The 1981 video for “New Lace Sleeves,” which Costello calls one of the best looking videos they’ve ever done, was shot in an atmospheric black and white that prefigures the the classic Police video for “Every Breath You Take” (Costello insinuates a connection between the two in his voice-over).
From a cinematic standpoint, the most interesting video in this collection is for “I Wanna Be Loved” off of 1984′s Goodbye Cruel World album. The song is a mournful cover version of an obscure R&B song by Teacher’s Edition and the video is just a close-up shot of a bedraggled, distraught Costello in a photo booth singing along (sort of) to the song as people lean in from off camera on either side to kiss him on the cheek. The video, which Costello thinks is the best one he ever made, came during a period of intense emotional upheaval in his life and the pain and despair really come across on the screen. The fact that this video was made in the same general time frame as “The Only Flame in Town,” featuring the vocal and acting stylings of one Daryl Hall (sans Oates, thank god), only goes to show that it wasn’t all pure gold.
Other highlights on The Right Spectacle include the video for “Veronica” (a song Costello co-wrote with Paul McCartney), which won the Best Male Video award at the 1989 MTV Music Awards, and the bizarre video for “This Town,” which stars British comedy legend Harry Enfield as the emcee of a game show called Babes, Bikes and Beelzebub where contestants can sell their souls to the devil for a variety of earthly delights. Costello plays the devil, of course.
The 1991 video for “So Like Candy” is indicative of the grunge era in which it was made. Filmed in sepia tone, the camera alternates between an earnest Costello strumming his guitar and artsy-fartsy shots of an insect buzzing around the corner and a piglet running around the house for no apparent reason.

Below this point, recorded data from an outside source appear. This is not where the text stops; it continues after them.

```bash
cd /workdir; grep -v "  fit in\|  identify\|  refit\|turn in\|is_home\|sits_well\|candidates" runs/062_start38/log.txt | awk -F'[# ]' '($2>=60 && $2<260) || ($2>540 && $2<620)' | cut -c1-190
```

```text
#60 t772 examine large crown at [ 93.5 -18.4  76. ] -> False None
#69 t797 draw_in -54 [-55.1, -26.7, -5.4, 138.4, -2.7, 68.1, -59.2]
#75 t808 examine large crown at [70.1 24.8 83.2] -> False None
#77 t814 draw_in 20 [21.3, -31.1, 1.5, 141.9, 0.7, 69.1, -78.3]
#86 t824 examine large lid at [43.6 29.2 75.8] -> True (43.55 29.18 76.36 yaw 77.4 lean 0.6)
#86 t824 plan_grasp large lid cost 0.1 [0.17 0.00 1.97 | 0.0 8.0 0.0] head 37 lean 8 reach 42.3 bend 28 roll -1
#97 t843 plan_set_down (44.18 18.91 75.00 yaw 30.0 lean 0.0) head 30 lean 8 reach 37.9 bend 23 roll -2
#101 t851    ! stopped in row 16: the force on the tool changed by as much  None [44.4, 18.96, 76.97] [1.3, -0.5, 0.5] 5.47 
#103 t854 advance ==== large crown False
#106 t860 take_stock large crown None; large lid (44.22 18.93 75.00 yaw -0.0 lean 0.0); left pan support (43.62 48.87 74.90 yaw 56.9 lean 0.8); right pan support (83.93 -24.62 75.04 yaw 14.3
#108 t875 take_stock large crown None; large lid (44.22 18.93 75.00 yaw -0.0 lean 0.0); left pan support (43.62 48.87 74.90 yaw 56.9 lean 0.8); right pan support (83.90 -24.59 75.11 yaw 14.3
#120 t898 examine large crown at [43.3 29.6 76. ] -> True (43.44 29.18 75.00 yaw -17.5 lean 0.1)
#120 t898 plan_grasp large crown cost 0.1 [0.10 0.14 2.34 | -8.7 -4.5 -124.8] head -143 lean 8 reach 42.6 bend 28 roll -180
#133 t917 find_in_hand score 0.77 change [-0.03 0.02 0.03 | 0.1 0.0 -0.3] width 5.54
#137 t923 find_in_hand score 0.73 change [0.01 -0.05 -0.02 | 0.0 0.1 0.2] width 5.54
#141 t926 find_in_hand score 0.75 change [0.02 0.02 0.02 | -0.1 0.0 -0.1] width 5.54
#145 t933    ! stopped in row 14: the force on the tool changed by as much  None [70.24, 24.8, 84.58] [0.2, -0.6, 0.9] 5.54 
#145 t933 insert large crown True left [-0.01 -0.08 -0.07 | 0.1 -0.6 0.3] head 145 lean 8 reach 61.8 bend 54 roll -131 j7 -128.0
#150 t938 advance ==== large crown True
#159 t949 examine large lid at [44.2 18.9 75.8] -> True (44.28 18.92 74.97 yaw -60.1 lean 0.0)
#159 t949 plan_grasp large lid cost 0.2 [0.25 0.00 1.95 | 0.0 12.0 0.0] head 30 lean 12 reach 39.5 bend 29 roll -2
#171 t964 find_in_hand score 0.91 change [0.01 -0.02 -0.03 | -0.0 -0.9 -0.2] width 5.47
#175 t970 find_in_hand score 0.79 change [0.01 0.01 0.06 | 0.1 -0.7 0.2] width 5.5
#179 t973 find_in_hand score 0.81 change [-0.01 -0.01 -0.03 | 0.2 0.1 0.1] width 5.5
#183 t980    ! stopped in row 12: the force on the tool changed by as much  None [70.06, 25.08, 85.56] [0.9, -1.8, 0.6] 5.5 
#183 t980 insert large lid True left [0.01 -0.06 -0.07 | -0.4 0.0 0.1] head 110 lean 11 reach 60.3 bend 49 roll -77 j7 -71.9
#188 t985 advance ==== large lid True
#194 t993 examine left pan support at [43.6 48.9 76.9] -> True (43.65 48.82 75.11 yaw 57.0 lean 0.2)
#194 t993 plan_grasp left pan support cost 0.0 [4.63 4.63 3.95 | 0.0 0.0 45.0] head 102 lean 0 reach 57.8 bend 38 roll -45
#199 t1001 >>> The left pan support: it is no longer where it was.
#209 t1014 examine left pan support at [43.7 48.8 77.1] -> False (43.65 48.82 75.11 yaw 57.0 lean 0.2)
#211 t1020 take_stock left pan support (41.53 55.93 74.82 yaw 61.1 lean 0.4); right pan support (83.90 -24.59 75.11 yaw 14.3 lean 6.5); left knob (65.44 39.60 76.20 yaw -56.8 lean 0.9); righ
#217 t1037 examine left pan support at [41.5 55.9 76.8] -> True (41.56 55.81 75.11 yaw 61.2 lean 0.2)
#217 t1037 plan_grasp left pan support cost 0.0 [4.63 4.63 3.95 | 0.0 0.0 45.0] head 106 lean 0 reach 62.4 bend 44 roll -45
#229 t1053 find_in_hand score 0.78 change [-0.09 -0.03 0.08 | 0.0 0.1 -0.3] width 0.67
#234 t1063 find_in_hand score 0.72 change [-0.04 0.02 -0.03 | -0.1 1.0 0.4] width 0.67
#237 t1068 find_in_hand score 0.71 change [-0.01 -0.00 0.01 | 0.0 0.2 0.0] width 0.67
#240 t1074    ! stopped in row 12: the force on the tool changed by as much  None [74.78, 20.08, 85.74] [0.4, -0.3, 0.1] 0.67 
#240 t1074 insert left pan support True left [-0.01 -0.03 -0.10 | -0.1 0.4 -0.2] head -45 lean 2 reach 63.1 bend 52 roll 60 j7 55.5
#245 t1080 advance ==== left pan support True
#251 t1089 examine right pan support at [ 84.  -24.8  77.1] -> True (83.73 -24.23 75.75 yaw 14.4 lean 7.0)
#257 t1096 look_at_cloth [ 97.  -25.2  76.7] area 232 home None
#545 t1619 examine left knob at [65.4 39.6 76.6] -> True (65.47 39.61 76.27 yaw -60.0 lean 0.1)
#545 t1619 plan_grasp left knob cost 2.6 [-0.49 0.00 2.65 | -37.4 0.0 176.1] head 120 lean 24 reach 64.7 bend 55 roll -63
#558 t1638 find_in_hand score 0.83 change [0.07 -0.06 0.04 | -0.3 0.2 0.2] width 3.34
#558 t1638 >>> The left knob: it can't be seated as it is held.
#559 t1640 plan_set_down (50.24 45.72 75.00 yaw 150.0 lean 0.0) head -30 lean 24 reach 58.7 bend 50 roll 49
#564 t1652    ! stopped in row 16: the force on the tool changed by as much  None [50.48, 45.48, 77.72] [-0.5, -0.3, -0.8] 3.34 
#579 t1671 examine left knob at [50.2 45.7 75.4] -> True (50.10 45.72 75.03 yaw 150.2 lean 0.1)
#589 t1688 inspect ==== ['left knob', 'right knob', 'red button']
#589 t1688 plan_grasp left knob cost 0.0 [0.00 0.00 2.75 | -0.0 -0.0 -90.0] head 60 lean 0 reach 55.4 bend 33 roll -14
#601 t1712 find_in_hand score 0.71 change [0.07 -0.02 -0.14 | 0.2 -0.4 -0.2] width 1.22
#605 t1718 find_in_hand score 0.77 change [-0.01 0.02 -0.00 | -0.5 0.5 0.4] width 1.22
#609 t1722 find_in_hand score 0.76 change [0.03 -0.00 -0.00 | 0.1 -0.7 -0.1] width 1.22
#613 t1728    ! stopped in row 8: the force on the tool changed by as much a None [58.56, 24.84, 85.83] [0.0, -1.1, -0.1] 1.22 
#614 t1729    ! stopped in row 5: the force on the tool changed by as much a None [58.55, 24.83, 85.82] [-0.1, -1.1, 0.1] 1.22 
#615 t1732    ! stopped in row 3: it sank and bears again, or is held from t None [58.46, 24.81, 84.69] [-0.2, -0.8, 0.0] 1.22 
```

It is perhaps of additional interest that in the video for a song co-written with Paul McCartney, Costello bears an unsettlingly strong resemblance to the bearded and bespectacled John Lennon of the latter years.
The 99 minutes of videos are certainly a treat and will be a welcome trip down memory lane for any Elvis Costello fan. The DVD commentary adds a healthy dose of Costello’s dry wit to the mix. Even more illuminating than the videos, however, is the additional hour of bonus footage showing notable TV appearances of Elvis Costello and the Attractions from 1977-1984. The 17 performances (well 17 1/2 if you want to count the tiny fragment of “Alison” from Costello’s first ever TV appearance) are all live—Costello deliberately left out Top of the Pops-style lip-sync performances.
While the videos start with Costello’s second album, the 1977 TV appearances spotlight frenetic performances of classic tracks from his first record, My Aim Is True. Footage from the 1979 Pink Pop Festival in Holland catches the band at their absolute peak with fantastic renditions of “Lipstick Vogue” and “Watching the Detectives.” There is also a stark performance of “Shot With His Own Gun” from a 1981 broadcast of What’s In and a 1983 version of “Peace in Our Time,” a song that takes Neville Chamberlain’s empty promise and pays it forward through history. The DVD booklet includes liner notes by Costello about the TV show selections.
If you want to see the artistic evolution of the man who made geek chic years before Weezer and Conner Oberst were out of diapers, The Right Spectacle is, well, the right spectacle, indeed.